Hands Off My Tax Break

Political insiders may consider overhauling the tax code a long shot this fall, but special-interest groups and corporations aren’t taking any chances.

Since the beginning of 2013, companies, trade associations, and advocacy groups have hired new representation, ramped up lobbying efforts, and formed new coalitions with such vague-sounding appellations as BUILD or ACT, all in the name of preserving the status quo—or at least, groups’ individual tax breaks or provisions.

The activity reached a crescendo Thursday, when the Senate’s top tax writers announced that all tax breaks, known as tax expenditures, were up for grabs in any hypothetical rewrite of the tax code. Senate Finance Committee Chairman Max Baucus, D-Mont., and ranking member Orrin Hatch, R-Utah, announced that they planned to start their examination of tax expenditures with a “blank slate.” If fellow lawmakers wanted to keep specific breaks, then they would need to justify them, Baucus and Hatch wrote in a letter to their 98 Senate colleagues. House Ways and Means Committee Chairman Dave Camp, R-Mich., also broadly endorsed this approach.

Off the Hill, the reaction was swift. It was a move that caught the attention of K Street and associations worried about losing lucrative breaks. “Any time Congress proposes to eliminate whole swaths of existing laws, you need to take it seriously,” says Rhett Butler of the Association of Gospel Rescue Missions, a network that runs shelters and substance-abuse programs and which benefits from the charitable tax deduction. “The charitable tax incentives play a huge role in how rescue missions operate.”

The tax coalition BUILD, which advocates to keep the interest-deductibility provision alive, argued Thursday that their tax goodie is not technically a tax expenditure and should be spared in the "blank slate" approach. "It's a straightforward business expense," says Ray Keating, chief economist of the Small Business & Entrepreneurship Council and a member of the group.

Part of the problem, which Baucus and Hatch are trying to address, is the unmitigated, unchecked growth of tax expenditures. Such breaks now cost the federal government roughly $1.3 trillion a year, according to the nonpartisan Joint Committee on Taxation. (For context: That’s more than the federal deficit totaled in 2011.) This growth makes them a target, as the two parties look for extra revenue that can be used to either lower tax rates or pay down the deficit.

Popular tax expenditures subsidize the behavior of almost every American’s life. They encourage people to buy homes or donate money to charity. Companies receive the break if they offer health insurance to their employees, or invest in or create green-energy products. Once Congress and the administration approve a tax expenditure, they are notoriously hard to eliminate—hence, the tax writers’ new blank-slate attitude toward them.

The bipartisan deficit commission, Simpson-Bowles, approached tax expenditures in a similar fashion. It found $1.75 trillion in savings in the process, but it also proposed eliminating many breaks dear to Americans, such as the mortgage-interest deduction.

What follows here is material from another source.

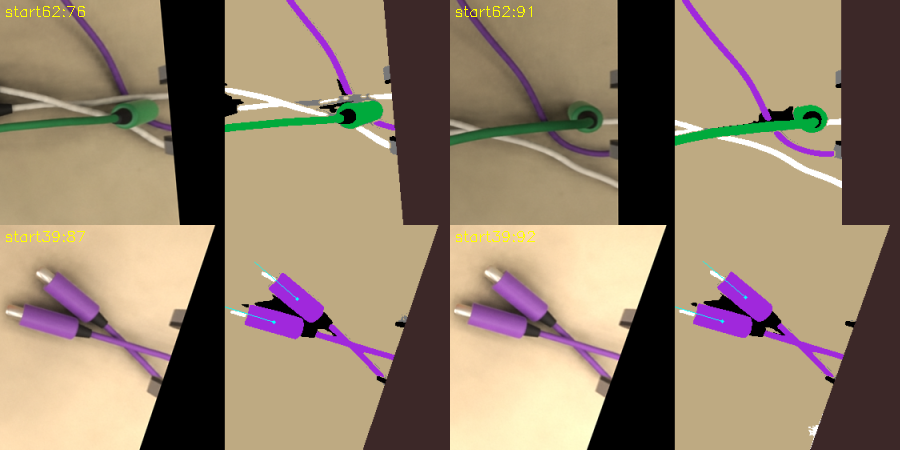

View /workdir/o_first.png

That’s why companies and special-interest groups are reluctant to take the let’s-wait-and-see approach to the tax code in the coming months. “I think everybody is scared to death that their skepticism of tax reform isn’t warranted, and they don’t want to get caught flat-footed,” says one tax lobbyist.

July and August should be hectic months for tax lobbyists and for companies, as they try to keep tabs on the behind-closed-doors machinations of the House and Senate tax committees and as they look for face time with lawmakers and staffers. Just within the last 30 days, 14 new lobbyists for companies--including Genentech, Boston University, AK Steel, and Bond Dealers of America--have filed registration papers to lobby on tax issues, according to Sunlight Foundation data.

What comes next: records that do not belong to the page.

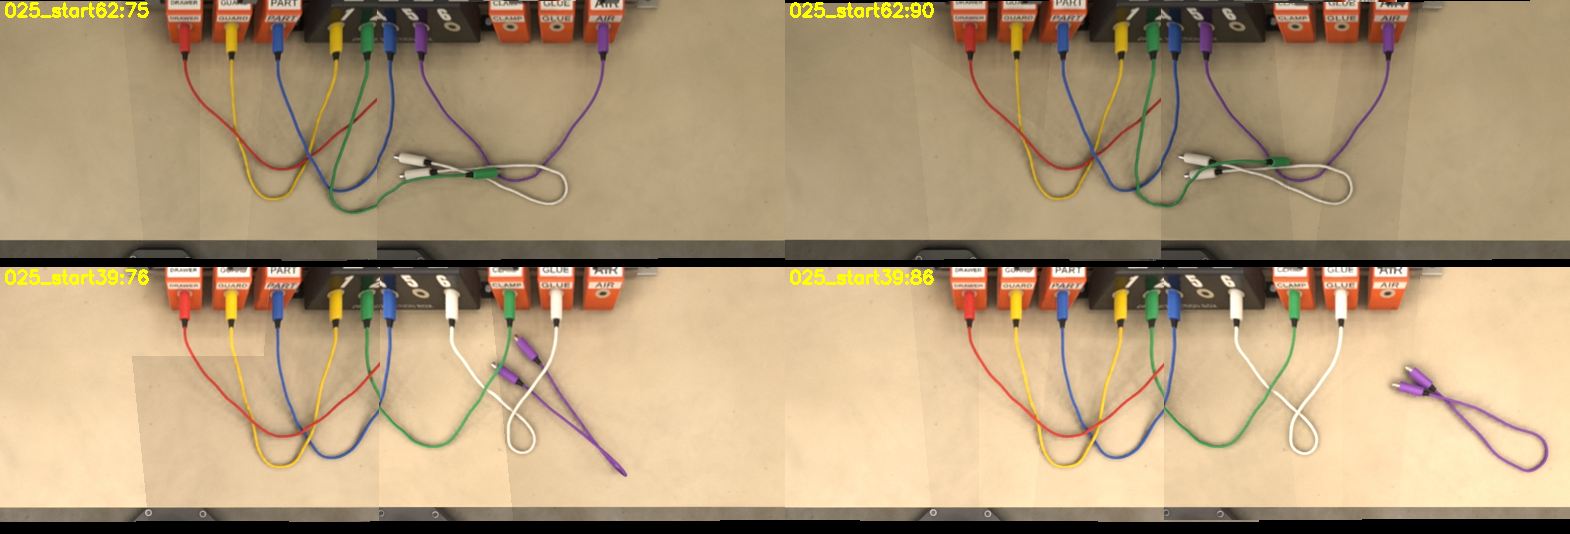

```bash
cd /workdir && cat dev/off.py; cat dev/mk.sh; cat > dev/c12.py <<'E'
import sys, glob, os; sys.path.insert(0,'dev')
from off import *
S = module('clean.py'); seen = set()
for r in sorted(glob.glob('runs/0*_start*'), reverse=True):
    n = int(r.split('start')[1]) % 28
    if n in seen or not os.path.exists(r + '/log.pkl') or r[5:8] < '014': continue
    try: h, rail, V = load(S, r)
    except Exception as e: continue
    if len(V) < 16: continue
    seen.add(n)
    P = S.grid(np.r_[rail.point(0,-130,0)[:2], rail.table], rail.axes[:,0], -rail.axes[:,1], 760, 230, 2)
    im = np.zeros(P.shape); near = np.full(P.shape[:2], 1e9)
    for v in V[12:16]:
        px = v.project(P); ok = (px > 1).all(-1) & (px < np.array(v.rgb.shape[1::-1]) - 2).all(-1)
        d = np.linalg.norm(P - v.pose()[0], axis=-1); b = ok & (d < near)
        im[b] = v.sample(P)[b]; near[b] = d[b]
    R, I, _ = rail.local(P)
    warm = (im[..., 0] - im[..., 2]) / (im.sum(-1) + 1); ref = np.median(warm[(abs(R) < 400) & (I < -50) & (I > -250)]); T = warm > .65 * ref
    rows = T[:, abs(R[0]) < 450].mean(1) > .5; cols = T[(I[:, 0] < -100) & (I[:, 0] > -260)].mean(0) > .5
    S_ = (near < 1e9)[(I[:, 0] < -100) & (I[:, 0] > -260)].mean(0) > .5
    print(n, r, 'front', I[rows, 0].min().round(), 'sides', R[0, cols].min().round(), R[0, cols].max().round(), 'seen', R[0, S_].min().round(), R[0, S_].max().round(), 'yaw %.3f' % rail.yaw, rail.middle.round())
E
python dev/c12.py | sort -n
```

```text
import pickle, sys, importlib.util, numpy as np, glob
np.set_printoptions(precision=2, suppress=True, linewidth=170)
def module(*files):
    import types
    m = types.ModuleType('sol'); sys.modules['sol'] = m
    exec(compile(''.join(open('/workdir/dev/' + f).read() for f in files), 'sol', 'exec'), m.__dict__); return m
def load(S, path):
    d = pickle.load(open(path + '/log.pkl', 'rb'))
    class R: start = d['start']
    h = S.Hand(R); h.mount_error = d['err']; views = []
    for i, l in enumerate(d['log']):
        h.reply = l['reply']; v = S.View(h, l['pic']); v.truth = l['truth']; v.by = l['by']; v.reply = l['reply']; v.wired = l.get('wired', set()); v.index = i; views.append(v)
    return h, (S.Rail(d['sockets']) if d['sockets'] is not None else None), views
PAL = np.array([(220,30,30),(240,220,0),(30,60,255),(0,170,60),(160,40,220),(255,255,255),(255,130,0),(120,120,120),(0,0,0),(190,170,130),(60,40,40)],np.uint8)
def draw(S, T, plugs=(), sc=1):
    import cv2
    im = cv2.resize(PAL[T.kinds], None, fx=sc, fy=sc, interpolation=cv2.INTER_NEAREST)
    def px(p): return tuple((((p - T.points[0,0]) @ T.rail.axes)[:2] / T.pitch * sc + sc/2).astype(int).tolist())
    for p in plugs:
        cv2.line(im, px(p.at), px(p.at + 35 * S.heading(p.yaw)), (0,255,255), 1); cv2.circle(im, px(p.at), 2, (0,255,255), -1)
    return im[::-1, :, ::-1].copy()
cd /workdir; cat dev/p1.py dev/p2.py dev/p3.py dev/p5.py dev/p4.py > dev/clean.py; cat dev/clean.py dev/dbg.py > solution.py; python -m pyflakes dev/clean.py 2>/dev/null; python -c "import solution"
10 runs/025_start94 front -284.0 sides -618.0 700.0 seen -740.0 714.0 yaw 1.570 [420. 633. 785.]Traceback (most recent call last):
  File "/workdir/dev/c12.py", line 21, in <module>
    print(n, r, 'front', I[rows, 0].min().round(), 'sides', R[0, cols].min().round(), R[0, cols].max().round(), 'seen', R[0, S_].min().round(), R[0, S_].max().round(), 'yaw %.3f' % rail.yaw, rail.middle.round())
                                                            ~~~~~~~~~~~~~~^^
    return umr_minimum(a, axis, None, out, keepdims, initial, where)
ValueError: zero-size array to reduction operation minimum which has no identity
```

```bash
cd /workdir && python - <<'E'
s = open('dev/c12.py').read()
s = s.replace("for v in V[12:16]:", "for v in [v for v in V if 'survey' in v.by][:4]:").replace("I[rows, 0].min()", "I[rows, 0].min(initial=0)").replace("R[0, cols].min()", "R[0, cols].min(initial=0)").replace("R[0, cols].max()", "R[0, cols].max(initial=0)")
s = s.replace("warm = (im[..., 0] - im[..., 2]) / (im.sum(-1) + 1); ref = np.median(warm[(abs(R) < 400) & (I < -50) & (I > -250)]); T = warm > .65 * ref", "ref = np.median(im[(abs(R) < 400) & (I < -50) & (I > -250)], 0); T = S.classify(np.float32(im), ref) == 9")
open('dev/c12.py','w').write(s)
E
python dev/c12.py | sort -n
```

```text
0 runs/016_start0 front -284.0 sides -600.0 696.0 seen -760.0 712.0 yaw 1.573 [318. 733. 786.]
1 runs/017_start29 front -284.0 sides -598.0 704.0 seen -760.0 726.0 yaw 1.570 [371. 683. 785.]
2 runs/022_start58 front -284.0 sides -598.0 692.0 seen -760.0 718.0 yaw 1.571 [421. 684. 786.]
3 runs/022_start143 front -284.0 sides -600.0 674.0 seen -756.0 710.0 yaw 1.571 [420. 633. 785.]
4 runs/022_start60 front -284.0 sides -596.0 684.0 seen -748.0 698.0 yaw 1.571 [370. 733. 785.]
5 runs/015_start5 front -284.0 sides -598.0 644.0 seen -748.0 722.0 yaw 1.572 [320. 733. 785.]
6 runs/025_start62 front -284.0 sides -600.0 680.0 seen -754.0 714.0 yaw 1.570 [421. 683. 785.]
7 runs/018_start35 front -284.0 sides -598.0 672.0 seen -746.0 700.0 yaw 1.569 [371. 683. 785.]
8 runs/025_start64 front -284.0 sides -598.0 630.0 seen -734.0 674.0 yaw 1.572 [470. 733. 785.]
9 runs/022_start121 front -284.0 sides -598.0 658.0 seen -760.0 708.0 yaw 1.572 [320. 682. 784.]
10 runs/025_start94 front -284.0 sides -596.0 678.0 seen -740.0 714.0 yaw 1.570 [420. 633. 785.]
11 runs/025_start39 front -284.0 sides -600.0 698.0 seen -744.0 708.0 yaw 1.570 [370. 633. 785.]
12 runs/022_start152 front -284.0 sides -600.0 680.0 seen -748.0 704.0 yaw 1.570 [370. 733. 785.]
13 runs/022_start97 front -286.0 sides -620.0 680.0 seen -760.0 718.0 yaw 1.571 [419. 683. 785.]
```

New registrations of tax lobbyists and clients spiked in April 2013, with 108 new papers filed. The last time tax-lobbyist registrations increased so much in one month happened in October 2012, right before the fiscal cliff.

During the 112th Congress, groups spent $773 million on tax lobbying, according to the Sunlight Foundation. Forty-six percent of all registered lobbyists worked on at least one tax issue. Longtime observers of lobbying predict that 2013 will be no different

“Taxes are not a new issue for companies. They have been anticipating tax reform for a while,” says Lee Drutman, a senior fellow at the Sunlight Foundation. The only other issue that tops taxes in terms of the number of lobbying clients is the federal budget and appropriations.

Even if a final tax-reform package does not make it to the floor, even drafts or markups, long presumed as dead, can reemerge at unexpected moments. This was the case during the year-end fiscal-cliff battle in 2012, when a Senate Finance Committee bill on tax extenders suddenly ended up in the final package on New Year’s Eve. The House Ways and Means Committee chairman has promised to produce a bill out of committee, which means companies and associations must engage now to keep their tax break out of the congressional paper trail.

Still, money and muscle behind various tax breaks will inevitably complicate the House and Senate’s efforts. “Frankly, the idea of doing tax reform with a blank slate falls right up there with rainbows and unicorns,” Drutman says. “Every tax break has a lobbyist or lawmaker to champion it and support its local interest.”